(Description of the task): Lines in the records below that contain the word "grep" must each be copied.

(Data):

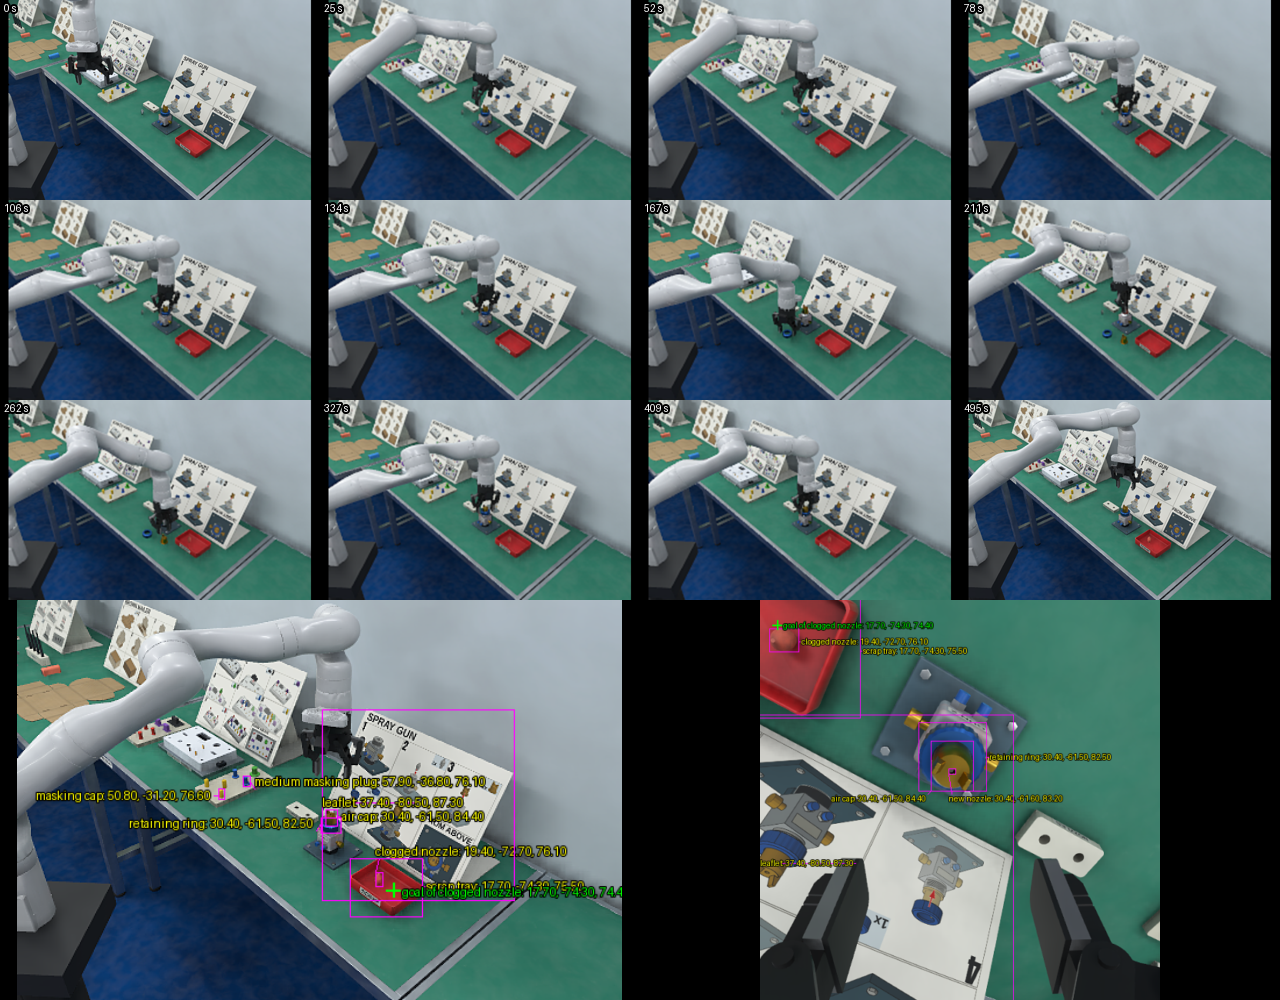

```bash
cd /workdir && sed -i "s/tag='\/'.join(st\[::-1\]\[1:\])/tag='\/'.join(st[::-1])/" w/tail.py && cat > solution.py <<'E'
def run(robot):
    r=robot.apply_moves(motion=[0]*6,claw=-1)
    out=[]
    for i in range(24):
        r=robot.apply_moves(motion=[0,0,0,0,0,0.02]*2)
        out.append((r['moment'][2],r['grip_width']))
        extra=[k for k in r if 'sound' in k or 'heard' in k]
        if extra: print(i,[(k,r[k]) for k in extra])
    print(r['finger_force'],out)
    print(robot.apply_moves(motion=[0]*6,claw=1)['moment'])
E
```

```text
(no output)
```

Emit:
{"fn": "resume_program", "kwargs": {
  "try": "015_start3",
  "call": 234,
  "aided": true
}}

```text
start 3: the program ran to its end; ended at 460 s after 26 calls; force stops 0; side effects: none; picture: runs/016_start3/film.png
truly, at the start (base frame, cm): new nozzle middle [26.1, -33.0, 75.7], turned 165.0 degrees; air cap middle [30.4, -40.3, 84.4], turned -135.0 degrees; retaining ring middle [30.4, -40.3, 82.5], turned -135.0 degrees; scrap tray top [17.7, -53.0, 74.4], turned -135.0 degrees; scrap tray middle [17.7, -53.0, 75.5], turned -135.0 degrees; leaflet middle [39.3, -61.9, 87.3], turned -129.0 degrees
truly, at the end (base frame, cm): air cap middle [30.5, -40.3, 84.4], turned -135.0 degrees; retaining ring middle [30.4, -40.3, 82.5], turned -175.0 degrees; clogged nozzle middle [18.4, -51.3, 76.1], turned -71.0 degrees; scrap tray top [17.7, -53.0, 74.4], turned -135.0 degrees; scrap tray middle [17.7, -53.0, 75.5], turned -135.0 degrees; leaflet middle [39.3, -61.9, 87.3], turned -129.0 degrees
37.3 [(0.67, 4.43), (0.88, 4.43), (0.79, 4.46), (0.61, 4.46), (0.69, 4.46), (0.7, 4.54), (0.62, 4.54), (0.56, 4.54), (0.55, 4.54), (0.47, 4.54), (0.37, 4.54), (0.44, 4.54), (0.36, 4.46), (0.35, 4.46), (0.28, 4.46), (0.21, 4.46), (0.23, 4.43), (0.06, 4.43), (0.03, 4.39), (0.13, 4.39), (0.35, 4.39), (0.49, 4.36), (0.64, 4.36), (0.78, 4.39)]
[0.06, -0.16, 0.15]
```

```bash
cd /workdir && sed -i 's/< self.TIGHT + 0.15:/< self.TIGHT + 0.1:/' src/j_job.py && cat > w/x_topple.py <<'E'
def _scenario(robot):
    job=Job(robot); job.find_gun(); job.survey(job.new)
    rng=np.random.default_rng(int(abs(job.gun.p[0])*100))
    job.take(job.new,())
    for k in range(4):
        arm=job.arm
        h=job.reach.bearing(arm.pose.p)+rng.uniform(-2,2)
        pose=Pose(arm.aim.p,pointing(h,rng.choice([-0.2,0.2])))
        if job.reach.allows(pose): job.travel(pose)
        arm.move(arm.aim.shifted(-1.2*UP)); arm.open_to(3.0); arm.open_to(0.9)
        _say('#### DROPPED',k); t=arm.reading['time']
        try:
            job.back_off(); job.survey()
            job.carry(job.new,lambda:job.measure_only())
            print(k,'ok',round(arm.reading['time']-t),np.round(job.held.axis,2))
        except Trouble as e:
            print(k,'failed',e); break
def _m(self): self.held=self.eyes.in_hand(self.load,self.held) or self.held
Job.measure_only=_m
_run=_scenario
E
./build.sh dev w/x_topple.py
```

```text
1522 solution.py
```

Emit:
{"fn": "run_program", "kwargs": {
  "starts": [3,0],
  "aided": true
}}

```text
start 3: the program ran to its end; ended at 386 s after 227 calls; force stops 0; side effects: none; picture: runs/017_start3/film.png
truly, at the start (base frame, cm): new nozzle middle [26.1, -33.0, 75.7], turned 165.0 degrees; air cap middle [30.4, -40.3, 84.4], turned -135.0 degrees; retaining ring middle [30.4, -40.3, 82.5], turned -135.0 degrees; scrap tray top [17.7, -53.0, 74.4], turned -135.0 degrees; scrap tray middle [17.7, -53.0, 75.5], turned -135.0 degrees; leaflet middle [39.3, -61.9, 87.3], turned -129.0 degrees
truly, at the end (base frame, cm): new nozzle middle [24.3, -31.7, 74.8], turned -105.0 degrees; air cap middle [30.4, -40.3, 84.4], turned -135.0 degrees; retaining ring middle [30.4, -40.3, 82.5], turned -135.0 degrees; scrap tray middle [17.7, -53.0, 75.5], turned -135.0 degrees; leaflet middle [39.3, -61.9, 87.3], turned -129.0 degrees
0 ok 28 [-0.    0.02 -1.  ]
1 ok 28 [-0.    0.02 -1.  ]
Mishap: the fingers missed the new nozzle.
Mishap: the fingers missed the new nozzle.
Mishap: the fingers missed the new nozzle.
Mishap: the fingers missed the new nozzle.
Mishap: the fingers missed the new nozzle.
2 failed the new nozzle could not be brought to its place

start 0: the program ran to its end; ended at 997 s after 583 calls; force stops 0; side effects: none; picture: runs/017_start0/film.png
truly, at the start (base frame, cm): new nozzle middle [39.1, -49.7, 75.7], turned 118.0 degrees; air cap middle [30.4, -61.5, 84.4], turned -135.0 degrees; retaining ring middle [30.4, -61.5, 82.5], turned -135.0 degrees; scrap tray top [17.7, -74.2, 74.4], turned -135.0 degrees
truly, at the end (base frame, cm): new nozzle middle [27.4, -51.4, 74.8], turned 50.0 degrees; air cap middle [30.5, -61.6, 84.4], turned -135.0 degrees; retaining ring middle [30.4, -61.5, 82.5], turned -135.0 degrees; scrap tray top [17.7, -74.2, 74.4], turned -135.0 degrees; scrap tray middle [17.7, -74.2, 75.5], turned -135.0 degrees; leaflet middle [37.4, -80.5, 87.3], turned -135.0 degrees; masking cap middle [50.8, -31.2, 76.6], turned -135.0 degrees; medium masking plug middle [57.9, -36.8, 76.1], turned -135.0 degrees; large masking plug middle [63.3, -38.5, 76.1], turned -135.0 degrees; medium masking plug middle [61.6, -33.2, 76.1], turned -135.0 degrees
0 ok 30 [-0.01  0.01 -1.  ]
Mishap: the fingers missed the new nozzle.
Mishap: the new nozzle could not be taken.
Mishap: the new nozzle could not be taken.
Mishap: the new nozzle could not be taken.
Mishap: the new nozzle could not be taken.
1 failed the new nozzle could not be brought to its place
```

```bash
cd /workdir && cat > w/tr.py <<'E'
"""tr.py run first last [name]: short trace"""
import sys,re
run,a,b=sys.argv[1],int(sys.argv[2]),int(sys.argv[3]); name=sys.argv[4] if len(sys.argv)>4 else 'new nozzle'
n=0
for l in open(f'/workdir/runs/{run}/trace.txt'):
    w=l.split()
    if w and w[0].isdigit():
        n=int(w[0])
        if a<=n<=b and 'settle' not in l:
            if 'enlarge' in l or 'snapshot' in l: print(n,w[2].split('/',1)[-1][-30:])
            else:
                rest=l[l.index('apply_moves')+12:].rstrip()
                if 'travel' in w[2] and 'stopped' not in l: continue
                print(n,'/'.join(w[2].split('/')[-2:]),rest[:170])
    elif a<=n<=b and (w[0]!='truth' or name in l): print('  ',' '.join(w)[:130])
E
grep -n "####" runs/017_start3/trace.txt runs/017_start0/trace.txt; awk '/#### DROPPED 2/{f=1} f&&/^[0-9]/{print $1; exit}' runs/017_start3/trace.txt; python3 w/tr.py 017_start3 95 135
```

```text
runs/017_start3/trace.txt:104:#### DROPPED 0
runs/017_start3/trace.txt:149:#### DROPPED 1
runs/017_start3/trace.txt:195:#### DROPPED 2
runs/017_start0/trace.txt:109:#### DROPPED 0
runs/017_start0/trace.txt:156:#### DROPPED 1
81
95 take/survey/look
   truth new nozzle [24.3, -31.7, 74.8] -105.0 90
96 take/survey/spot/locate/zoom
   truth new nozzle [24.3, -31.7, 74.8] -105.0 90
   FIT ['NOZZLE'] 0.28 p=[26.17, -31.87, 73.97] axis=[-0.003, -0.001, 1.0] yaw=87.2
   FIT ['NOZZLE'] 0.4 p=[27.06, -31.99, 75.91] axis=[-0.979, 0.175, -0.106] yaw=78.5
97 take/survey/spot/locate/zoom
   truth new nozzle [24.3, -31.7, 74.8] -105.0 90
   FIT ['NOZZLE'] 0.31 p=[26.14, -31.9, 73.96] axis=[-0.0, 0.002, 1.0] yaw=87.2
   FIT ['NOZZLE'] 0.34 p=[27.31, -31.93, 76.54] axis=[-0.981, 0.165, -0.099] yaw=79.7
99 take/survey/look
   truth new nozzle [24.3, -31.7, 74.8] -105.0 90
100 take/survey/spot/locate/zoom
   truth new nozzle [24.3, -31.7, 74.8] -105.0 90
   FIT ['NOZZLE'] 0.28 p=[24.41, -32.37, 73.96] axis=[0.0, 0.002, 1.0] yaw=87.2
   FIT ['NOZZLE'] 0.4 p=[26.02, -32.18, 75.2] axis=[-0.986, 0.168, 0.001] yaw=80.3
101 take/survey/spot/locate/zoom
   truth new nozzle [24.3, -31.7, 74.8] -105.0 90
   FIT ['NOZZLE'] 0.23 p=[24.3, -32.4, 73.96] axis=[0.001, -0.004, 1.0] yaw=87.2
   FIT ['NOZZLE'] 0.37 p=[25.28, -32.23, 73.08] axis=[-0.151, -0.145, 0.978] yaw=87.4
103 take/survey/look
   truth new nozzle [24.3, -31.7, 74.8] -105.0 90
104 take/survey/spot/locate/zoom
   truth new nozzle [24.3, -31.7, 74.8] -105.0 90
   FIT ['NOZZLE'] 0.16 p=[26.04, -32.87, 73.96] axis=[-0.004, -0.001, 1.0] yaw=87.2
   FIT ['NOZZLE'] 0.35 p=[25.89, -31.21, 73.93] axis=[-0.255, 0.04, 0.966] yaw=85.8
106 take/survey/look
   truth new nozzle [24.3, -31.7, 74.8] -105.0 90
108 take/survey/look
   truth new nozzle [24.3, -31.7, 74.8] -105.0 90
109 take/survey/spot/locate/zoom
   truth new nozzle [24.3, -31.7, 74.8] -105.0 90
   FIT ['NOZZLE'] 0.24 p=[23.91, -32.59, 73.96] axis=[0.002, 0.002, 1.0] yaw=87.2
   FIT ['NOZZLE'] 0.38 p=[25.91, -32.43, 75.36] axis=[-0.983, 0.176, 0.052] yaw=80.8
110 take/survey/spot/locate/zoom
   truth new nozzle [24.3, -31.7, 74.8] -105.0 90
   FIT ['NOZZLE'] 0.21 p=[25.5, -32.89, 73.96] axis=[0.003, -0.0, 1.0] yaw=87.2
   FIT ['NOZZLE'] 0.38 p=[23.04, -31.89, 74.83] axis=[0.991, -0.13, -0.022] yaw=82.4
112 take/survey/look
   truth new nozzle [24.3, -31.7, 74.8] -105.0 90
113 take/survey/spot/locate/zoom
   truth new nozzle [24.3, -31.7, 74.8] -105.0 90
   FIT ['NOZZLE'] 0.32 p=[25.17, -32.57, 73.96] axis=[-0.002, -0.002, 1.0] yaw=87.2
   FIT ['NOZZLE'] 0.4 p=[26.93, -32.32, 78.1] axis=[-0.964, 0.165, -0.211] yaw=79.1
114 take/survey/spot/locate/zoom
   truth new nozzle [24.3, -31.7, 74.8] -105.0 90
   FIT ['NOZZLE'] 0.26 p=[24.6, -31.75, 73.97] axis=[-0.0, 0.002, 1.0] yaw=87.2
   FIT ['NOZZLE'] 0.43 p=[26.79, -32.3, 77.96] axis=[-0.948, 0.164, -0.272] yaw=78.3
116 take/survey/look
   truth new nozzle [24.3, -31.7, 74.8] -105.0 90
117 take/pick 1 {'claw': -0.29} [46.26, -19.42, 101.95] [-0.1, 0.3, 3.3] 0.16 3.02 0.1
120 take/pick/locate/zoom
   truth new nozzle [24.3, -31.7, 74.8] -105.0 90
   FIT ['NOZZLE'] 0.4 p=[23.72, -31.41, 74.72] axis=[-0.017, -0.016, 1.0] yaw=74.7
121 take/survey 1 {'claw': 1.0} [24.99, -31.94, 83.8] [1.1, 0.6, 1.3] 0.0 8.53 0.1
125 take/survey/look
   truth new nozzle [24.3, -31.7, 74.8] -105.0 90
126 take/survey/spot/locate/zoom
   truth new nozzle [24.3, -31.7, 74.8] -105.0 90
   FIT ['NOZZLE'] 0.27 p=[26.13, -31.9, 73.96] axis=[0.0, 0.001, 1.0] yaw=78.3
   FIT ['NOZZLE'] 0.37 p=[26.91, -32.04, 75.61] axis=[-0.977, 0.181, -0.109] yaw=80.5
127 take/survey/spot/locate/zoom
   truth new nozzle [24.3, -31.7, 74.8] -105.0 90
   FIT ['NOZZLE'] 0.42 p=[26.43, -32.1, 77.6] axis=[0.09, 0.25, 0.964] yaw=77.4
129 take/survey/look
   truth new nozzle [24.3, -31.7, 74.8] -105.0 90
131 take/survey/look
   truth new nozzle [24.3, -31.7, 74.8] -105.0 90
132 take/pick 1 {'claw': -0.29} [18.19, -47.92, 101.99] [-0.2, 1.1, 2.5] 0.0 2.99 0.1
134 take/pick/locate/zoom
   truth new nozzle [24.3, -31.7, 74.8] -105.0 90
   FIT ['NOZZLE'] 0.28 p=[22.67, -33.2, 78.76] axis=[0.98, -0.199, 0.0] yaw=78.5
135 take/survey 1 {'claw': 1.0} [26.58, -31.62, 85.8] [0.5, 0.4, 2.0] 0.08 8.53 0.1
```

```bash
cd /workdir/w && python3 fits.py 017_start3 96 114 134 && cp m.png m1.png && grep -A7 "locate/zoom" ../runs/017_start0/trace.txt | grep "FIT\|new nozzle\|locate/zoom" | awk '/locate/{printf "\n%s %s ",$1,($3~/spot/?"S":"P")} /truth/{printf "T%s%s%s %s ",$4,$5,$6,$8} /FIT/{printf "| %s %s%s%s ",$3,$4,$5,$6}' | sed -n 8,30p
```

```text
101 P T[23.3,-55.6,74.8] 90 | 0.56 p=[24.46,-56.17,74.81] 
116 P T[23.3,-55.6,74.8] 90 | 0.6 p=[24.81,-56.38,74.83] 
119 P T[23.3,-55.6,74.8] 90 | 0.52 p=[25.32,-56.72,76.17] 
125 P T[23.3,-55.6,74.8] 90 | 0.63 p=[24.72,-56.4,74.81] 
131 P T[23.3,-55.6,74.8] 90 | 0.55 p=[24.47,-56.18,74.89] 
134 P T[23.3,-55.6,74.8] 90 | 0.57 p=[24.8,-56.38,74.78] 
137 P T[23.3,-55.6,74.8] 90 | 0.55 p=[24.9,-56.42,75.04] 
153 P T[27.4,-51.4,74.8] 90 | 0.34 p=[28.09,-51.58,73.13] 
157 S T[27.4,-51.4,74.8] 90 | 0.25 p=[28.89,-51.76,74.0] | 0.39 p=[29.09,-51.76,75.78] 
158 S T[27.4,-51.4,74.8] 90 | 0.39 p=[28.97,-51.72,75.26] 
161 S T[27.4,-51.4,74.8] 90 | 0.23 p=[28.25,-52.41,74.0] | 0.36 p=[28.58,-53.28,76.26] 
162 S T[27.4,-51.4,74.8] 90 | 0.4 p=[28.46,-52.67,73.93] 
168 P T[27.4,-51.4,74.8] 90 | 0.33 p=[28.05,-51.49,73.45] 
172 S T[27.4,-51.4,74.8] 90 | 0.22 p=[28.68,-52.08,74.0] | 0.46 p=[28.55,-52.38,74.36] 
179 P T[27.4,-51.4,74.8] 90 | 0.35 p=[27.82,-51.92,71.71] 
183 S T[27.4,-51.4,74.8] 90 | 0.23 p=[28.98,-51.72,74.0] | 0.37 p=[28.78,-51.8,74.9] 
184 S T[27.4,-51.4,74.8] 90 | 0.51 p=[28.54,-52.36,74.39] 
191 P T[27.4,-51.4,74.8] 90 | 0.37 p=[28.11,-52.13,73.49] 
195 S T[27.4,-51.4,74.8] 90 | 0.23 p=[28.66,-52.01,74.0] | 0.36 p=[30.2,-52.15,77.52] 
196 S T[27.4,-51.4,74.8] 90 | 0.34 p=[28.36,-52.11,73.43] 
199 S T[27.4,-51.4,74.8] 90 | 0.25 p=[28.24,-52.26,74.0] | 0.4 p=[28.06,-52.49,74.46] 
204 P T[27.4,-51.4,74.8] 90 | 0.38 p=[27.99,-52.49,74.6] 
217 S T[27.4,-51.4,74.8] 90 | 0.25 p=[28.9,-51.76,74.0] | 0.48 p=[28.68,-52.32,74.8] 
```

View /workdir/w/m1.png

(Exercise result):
grep -n "####" runs/017_start3/trace.txt runs/017_start0/trace.txt; awk '/#### DROPPED 2/{f=1} f&&/^[0-9]/{print $1; exit}' runs/017_start3/trace.txt; python3 w/tr.py 017_start3 95 135
cd /workdir/w && python3 fits.py 017_start3 96 114 134 && cp m.png m1.png && grep -A7 "locate/zoom" ../runs/017_start0/trace.txt | grep "FIT\|new nozzle\|locate/zoom" | awk '/locate/{printf "\n%s %s ",$1,($3~/spot/?"S":"P")} /truth/{printf "T%s%s%s %s ",$4,$5,$6,$8} /FIT/{printf "| %s %s%s%s ",$3,$4,$5,$6}' | sed -n 8,30p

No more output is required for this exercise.